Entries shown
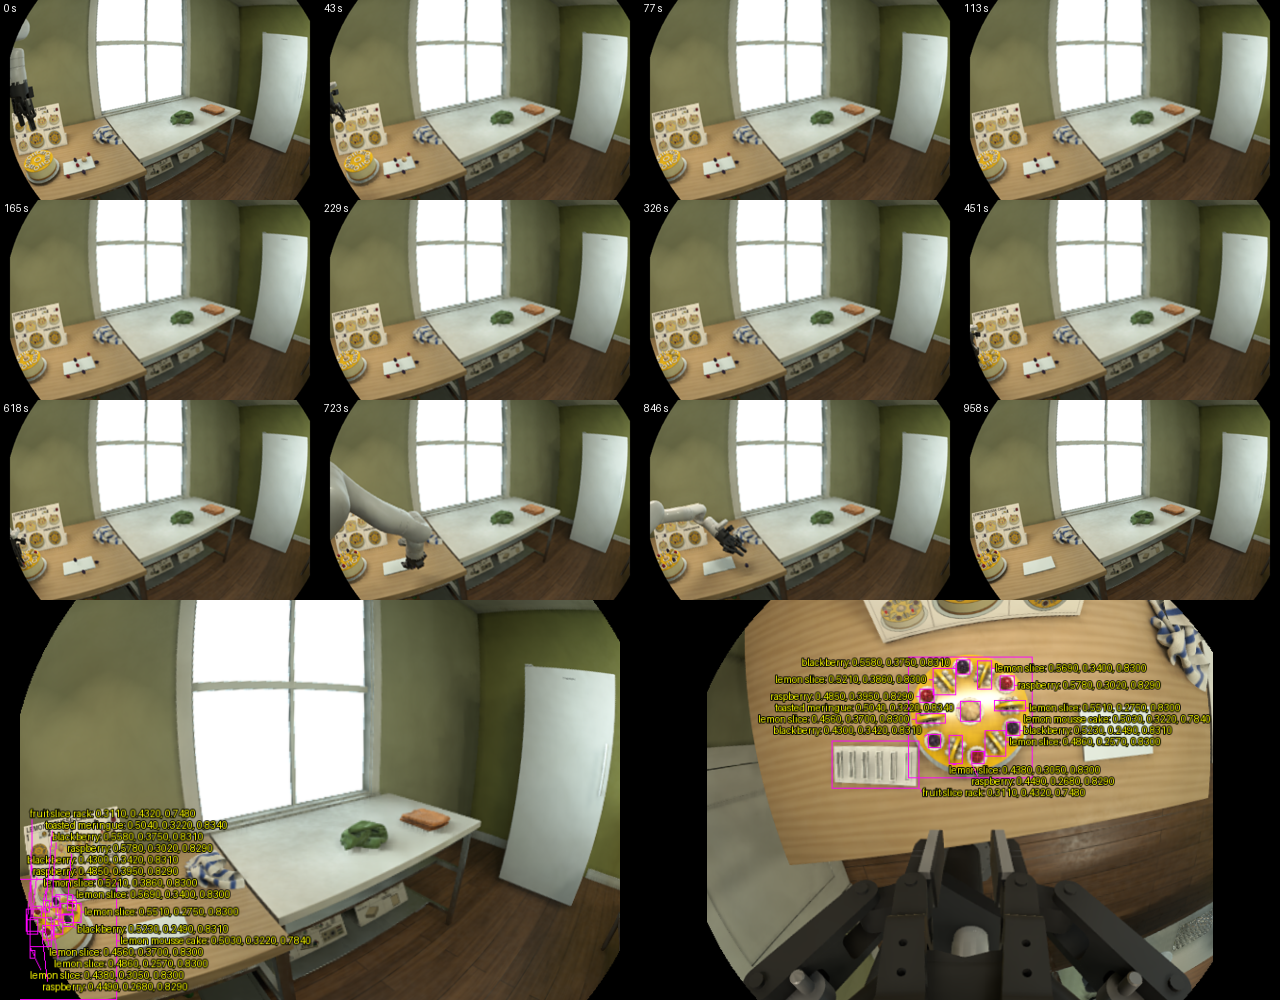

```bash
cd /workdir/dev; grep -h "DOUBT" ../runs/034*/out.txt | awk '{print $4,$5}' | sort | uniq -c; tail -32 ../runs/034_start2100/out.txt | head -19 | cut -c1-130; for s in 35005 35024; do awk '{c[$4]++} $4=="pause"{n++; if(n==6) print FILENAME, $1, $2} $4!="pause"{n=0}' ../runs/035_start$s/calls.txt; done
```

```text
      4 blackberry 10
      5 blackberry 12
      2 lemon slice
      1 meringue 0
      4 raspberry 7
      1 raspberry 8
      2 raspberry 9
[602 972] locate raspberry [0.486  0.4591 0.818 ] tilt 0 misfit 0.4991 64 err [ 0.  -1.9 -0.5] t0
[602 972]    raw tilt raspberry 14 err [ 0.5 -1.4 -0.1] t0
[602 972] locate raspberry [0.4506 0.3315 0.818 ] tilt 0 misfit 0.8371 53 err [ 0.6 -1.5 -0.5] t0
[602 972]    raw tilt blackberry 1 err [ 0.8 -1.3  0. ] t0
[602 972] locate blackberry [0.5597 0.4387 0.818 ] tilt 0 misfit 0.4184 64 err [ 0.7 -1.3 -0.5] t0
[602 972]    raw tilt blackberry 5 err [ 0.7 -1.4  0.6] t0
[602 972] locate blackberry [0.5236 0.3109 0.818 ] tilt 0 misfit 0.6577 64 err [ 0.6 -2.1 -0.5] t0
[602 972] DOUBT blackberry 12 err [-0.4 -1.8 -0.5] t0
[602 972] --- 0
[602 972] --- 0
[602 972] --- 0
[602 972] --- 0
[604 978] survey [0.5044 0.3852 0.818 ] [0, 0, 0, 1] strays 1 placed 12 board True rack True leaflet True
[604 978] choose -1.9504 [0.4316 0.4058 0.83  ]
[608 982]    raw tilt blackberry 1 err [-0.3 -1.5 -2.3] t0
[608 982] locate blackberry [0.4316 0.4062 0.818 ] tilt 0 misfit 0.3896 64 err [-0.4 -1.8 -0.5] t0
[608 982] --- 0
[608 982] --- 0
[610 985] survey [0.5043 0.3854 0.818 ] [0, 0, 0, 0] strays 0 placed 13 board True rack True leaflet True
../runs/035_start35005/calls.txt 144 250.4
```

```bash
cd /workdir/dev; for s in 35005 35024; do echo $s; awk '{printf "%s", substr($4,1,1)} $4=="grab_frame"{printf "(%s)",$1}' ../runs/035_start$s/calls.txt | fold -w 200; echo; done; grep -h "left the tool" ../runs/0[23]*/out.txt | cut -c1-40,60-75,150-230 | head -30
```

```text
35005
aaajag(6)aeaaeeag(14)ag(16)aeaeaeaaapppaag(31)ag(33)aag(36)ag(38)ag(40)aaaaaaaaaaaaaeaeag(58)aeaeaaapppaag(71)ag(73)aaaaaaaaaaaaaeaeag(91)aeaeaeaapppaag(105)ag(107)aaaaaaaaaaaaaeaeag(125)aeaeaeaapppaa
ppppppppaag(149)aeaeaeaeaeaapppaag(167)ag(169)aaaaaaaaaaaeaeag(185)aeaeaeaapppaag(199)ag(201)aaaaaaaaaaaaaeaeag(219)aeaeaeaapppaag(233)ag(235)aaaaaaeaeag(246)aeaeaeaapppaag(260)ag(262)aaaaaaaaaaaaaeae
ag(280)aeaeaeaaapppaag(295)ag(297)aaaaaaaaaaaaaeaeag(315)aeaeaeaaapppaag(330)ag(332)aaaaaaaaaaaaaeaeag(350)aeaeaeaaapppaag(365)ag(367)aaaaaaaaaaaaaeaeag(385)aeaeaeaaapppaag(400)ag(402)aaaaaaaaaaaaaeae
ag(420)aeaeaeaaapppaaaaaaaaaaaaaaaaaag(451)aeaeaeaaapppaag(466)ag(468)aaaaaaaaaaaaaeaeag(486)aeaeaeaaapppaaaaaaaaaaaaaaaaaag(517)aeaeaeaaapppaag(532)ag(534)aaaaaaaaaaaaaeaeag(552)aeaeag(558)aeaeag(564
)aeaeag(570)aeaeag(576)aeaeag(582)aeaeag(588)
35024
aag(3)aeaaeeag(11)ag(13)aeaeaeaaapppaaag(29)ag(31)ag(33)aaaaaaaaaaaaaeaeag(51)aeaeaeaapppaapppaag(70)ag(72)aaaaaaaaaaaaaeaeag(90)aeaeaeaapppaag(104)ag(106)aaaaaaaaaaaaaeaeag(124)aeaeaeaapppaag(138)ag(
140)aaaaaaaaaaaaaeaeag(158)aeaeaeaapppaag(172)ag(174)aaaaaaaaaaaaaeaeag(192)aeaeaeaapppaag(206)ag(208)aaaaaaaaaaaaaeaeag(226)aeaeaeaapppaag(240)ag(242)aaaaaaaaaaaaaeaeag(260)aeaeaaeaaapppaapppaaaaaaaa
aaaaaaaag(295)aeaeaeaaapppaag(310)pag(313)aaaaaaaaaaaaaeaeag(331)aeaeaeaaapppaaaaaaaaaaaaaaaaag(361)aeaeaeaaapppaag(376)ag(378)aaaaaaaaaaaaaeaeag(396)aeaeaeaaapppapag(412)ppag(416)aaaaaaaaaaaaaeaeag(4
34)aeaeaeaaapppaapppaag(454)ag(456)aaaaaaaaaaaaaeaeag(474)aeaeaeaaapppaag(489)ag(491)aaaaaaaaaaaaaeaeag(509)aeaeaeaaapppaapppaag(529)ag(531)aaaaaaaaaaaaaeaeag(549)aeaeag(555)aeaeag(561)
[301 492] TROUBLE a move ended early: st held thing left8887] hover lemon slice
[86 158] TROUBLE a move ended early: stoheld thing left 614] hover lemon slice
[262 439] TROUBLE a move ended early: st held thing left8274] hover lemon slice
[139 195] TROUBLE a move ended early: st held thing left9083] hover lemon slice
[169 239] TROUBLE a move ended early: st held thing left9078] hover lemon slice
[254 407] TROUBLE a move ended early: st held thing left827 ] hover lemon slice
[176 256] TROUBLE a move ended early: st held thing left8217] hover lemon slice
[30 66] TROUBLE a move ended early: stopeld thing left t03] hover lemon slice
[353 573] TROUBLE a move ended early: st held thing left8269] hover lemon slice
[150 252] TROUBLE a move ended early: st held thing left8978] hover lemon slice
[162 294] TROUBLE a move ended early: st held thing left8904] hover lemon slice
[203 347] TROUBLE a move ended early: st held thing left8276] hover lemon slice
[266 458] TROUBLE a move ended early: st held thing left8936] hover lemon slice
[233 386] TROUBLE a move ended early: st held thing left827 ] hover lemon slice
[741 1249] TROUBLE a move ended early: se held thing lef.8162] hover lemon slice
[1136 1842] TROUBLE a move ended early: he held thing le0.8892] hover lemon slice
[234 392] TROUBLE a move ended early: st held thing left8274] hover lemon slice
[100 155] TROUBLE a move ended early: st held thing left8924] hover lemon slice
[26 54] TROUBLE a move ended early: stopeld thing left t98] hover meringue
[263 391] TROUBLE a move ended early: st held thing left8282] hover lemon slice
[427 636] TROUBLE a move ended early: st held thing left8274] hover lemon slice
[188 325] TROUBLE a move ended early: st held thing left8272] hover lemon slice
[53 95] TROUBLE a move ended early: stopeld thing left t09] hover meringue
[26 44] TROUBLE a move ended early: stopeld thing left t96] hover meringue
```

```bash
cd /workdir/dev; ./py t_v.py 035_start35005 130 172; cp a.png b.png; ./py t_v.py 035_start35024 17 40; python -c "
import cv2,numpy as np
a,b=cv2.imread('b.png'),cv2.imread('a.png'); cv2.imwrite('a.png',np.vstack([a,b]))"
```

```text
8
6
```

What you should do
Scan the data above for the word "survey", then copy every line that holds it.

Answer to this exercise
[604 978] survey [0.5044 0.3852 0.818 ] [0, 0, 0, 1] strays 1 placed 12 board True rack True leaflet True
[610 985] survey [0.5043 0.3854 0.818 ] [0, 0, 0, 0] strays 0 placed 13 board True rack True leaflet True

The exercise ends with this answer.